G.E. Trevelyan was not a bloke

David Trotter’s review in the LRB of the re-discovered and re-published novel, Two Thousand Million Man-Power by Gertrude Trevelyan was interesting enough such that I downloaded a copy post-haste. And I read it likewise. Not so the writing up, but then both the novel and the review encouraged some deeper reflections on my part.

Enough that Trotter begins: “Gertrude Trevelyan lived the Virginia Woolf dream: £500 a year and a room of one’s own in which to write experimental novels. […]” And enough that that room has been foremost on my mind (again!) during the last days.

Two Thousand Million Man-Power by Gertrude Trevelyan Boiler House Press, 297 pp., November 2022, 978 1 913861 85 8

Whilst now finding herself published as Gertrude T., the times in which the writer lived were such that this and her other works were originally put out in a frenzied world by the androgynous (sounding) ‘G.E.’. Whether this had been her own decision, suggested to or forced upon her, who could say, but it may well have been also a personal swipe at the dynastic overgrowth and the familial predilection to initials. Where exactly she, formerly known as G.E., fits into this constellation is anyone’s guess. To name but a few: there was that distant cousin (so says Trotter): G.M. Trevelyan. But also his elder brothers: C.P, who got the title and the middle brother R.C. – ‘BobTrev’ to his friends, including the Woolfs (this not mentioned by Trotter), and as ‘Bob’ frequently mentioned in Virginia Woolf’s diary and in her letters. It is, though, the first said, George Macaulay T., that gets the treatment in A Room of One’s Own – the preeminent historian of his time was after all just there for the blokes!

History scarcely mentions her.
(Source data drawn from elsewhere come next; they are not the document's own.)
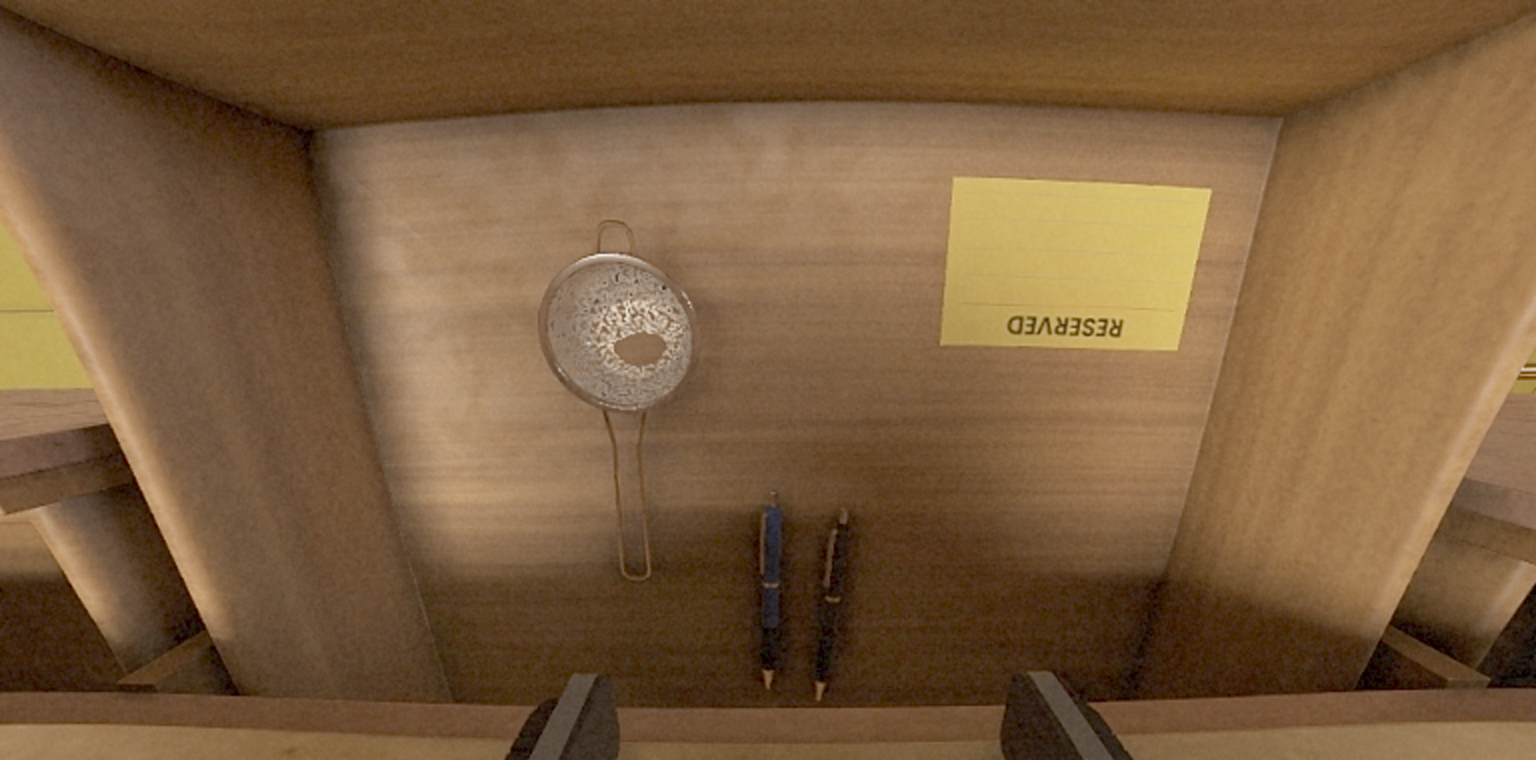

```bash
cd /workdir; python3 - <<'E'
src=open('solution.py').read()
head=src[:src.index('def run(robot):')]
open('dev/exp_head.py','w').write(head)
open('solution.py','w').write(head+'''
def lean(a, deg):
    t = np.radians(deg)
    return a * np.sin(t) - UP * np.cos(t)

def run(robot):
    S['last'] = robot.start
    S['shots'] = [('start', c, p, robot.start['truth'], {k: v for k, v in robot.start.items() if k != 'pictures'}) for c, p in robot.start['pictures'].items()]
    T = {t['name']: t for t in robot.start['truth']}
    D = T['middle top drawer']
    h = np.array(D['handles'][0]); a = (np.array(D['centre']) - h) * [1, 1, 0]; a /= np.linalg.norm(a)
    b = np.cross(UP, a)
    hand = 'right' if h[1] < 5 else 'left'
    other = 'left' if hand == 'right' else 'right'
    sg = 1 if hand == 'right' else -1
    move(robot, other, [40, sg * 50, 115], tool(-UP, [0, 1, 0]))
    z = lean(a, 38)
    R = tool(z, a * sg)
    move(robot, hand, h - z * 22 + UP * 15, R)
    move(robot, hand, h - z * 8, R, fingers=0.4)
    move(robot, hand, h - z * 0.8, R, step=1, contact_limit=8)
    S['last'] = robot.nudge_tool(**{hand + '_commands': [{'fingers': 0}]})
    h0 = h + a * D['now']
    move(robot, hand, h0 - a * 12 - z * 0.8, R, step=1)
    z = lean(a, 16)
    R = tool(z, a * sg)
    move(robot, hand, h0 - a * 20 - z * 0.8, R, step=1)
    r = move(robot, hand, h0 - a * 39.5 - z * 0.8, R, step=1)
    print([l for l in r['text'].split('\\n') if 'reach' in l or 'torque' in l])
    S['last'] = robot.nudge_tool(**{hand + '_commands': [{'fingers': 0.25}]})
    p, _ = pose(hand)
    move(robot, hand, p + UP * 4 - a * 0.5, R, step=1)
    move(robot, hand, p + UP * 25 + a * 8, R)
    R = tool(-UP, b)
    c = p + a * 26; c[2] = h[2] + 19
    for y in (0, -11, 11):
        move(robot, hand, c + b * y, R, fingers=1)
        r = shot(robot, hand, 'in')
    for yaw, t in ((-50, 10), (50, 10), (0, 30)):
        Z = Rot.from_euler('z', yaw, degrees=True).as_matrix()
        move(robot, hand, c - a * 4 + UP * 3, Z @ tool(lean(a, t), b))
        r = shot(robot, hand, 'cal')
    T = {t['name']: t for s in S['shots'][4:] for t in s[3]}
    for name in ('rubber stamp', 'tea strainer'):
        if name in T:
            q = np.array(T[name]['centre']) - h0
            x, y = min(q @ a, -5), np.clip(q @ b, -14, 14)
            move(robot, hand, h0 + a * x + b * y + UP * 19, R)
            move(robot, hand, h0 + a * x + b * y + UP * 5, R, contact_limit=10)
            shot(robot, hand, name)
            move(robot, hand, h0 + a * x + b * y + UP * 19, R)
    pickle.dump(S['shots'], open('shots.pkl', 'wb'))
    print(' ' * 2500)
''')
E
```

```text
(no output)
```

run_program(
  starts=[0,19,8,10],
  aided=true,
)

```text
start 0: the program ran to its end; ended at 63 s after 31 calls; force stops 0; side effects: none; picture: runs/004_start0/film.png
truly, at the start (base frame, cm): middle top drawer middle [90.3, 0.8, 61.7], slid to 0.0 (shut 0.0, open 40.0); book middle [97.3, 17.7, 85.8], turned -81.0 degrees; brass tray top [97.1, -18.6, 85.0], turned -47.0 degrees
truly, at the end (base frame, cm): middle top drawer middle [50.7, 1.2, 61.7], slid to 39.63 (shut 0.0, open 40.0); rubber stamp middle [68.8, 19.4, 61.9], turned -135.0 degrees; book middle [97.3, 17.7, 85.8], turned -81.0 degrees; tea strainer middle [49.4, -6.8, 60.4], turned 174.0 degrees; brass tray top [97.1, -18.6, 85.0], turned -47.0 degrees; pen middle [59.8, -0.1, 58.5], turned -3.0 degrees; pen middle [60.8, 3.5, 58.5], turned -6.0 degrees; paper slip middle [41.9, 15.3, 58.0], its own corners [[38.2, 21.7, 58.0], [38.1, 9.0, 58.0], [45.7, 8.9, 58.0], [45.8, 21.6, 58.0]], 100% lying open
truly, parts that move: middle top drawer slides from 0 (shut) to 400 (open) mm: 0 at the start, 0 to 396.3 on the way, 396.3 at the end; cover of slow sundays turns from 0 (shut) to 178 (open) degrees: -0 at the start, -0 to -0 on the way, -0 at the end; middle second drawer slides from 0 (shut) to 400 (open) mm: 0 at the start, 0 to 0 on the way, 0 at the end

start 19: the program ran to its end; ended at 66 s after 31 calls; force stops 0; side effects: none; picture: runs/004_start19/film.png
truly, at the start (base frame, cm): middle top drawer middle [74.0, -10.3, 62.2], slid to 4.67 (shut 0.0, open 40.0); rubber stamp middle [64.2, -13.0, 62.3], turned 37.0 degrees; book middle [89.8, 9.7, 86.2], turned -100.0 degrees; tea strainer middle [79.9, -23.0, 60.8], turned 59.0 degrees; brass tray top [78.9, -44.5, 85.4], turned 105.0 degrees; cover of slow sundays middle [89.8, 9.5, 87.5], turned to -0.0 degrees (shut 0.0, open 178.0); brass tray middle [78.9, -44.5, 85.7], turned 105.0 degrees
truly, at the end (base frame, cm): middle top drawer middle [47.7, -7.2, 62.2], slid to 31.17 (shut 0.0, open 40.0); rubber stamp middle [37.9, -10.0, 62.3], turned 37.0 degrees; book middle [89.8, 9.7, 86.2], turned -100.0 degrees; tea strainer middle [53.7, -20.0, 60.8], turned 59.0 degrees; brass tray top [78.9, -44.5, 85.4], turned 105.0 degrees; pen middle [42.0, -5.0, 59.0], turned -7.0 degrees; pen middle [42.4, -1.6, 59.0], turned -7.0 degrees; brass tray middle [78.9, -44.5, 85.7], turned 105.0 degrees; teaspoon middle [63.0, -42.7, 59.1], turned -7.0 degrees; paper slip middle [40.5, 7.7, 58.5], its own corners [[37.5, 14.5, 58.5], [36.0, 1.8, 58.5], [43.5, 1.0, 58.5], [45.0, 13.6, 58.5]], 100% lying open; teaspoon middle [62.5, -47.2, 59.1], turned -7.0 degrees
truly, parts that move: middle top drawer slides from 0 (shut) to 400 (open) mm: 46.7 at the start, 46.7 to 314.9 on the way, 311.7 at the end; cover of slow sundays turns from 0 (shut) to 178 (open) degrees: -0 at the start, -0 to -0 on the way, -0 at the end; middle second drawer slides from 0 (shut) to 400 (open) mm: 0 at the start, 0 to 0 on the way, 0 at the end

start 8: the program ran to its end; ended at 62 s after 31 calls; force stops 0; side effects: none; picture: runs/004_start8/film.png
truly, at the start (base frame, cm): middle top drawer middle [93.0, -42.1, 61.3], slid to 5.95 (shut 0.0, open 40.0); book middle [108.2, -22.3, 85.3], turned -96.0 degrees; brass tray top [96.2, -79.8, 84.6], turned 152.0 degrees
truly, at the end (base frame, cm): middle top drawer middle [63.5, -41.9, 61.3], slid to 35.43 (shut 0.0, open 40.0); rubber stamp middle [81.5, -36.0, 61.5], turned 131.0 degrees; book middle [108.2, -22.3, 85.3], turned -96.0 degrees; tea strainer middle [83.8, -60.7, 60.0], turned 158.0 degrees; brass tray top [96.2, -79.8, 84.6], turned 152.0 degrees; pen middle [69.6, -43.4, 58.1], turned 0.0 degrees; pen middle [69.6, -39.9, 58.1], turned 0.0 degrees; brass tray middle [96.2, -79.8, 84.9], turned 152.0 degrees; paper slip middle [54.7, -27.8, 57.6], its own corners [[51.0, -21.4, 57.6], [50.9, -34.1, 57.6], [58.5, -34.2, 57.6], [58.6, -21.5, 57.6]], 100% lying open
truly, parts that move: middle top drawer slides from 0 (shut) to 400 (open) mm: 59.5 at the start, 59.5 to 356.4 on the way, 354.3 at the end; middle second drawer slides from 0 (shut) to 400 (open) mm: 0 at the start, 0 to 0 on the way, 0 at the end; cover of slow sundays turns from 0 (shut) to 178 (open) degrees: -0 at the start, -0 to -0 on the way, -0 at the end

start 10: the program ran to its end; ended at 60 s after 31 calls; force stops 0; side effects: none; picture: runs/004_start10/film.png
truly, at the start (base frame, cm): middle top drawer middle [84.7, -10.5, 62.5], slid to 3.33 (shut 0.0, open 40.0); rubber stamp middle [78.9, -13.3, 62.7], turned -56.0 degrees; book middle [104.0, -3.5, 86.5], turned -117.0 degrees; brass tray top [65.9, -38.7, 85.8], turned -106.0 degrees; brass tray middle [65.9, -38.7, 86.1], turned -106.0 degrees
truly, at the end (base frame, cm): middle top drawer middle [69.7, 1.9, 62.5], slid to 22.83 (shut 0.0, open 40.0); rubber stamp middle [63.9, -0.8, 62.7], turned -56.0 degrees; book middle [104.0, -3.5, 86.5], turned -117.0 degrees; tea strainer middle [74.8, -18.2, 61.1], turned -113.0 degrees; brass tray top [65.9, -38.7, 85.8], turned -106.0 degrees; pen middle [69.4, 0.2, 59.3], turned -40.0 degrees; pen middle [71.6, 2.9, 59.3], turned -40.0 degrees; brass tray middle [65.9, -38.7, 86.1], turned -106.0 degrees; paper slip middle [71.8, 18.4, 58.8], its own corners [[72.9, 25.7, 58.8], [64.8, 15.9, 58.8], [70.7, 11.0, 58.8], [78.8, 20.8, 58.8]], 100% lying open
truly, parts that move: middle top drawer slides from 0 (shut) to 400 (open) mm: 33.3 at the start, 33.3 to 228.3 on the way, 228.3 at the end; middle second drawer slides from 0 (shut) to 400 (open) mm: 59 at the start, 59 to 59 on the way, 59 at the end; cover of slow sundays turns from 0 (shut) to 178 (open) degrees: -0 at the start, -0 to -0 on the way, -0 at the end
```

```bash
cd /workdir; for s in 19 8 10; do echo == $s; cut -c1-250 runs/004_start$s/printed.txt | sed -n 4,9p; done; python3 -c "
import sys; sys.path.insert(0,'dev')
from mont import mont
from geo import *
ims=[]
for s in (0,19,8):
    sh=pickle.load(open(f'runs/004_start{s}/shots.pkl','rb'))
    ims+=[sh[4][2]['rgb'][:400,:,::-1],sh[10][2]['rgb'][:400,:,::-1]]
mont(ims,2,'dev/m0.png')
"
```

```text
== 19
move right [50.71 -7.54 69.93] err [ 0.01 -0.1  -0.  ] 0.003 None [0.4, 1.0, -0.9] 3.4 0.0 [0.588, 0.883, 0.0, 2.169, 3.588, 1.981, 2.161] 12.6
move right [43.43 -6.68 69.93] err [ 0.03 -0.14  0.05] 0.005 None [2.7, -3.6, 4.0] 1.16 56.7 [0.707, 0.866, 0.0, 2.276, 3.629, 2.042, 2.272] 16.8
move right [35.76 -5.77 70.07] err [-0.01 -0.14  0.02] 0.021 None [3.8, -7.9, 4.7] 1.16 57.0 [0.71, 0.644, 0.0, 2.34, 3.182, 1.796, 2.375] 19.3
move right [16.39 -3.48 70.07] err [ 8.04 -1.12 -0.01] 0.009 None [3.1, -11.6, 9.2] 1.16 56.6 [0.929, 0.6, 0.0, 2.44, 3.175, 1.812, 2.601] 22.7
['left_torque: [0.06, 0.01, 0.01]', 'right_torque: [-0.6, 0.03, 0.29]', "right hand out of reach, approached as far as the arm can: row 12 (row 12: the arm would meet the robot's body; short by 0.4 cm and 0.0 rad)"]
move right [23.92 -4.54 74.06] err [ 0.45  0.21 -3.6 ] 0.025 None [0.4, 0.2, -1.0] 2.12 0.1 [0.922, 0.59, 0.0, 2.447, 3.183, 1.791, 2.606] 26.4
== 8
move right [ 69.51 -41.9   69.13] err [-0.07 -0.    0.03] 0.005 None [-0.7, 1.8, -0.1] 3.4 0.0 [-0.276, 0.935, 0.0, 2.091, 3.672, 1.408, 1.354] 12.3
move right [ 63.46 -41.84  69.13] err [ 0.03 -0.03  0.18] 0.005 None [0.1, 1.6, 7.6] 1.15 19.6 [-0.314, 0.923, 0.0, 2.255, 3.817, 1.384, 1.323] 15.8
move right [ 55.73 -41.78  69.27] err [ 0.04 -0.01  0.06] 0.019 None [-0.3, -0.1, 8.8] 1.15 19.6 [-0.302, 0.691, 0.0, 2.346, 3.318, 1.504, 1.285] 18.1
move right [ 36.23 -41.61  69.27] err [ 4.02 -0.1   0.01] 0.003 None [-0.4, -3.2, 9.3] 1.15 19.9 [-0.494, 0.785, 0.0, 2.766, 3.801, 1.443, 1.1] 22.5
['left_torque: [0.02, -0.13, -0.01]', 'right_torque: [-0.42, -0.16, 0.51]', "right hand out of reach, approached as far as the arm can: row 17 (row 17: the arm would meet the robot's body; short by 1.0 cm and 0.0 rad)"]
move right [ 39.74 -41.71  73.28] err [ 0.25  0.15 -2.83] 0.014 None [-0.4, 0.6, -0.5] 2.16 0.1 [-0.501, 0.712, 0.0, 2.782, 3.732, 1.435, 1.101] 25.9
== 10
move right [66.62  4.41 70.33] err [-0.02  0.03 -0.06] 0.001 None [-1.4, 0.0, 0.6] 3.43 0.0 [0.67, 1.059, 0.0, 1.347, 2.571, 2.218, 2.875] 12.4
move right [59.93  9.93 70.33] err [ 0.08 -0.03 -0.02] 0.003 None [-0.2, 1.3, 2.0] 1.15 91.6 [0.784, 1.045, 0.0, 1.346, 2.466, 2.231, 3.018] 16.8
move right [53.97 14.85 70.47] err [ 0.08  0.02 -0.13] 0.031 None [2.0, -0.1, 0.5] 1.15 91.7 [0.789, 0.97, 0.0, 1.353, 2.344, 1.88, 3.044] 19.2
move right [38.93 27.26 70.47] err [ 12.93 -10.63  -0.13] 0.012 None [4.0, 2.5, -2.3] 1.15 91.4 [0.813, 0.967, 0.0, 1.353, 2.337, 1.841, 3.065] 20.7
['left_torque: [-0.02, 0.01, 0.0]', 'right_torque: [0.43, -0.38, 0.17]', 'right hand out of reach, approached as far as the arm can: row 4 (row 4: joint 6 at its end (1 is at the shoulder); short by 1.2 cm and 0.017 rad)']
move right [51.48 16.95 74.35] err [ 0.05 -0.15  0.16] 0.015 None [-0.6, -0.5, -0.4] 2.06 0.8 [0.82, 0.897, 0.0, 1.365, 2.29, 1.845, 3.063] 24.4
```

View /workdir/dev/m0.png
And I turned to Professor Trevelyan again to see what history meant to him […] Occasionally an individual woman is mentioned, an Elizabeth, or a Mary; a queen or a great lady. But by no possible means could middle-class women with nothing but brains and character at their command have taken part in any one of the great movements which, brought together, constitute the historian’s view of the past. […]She never writes her own life and scarcely keeps a diary; there are only a handful of her letters in existence. She left no plays or poems by which we can judge her. What one wants, I thought—and why does not some brilliant student at Newnham or Girton supply it?—is a mass of information; at what age did she marry; how many children had she as a rule; what was her house like, had she a room to herself; did she do the cooking; would she be likely to have a servant? All these facts lie somewhere, presumably, in parish registers and account books; the life of the average Elizabethan woman must be scattered about somewhere, could one collect it and make a book of it.

Virginia Woolf. A Room of One’s Own (Kindle Locations 547-555). Kindle Edition.

This comes after Woolf has unsuccessfully excavated G.M. Trevelyan’s History of England (1926) in search of women through the ages, mused that the contemporary student (of say Newnham) could do such research better than her, and then would be inspired to famously imagine that Shakespeare had a sister called Judith. (The part of the essay that everyone remembers!)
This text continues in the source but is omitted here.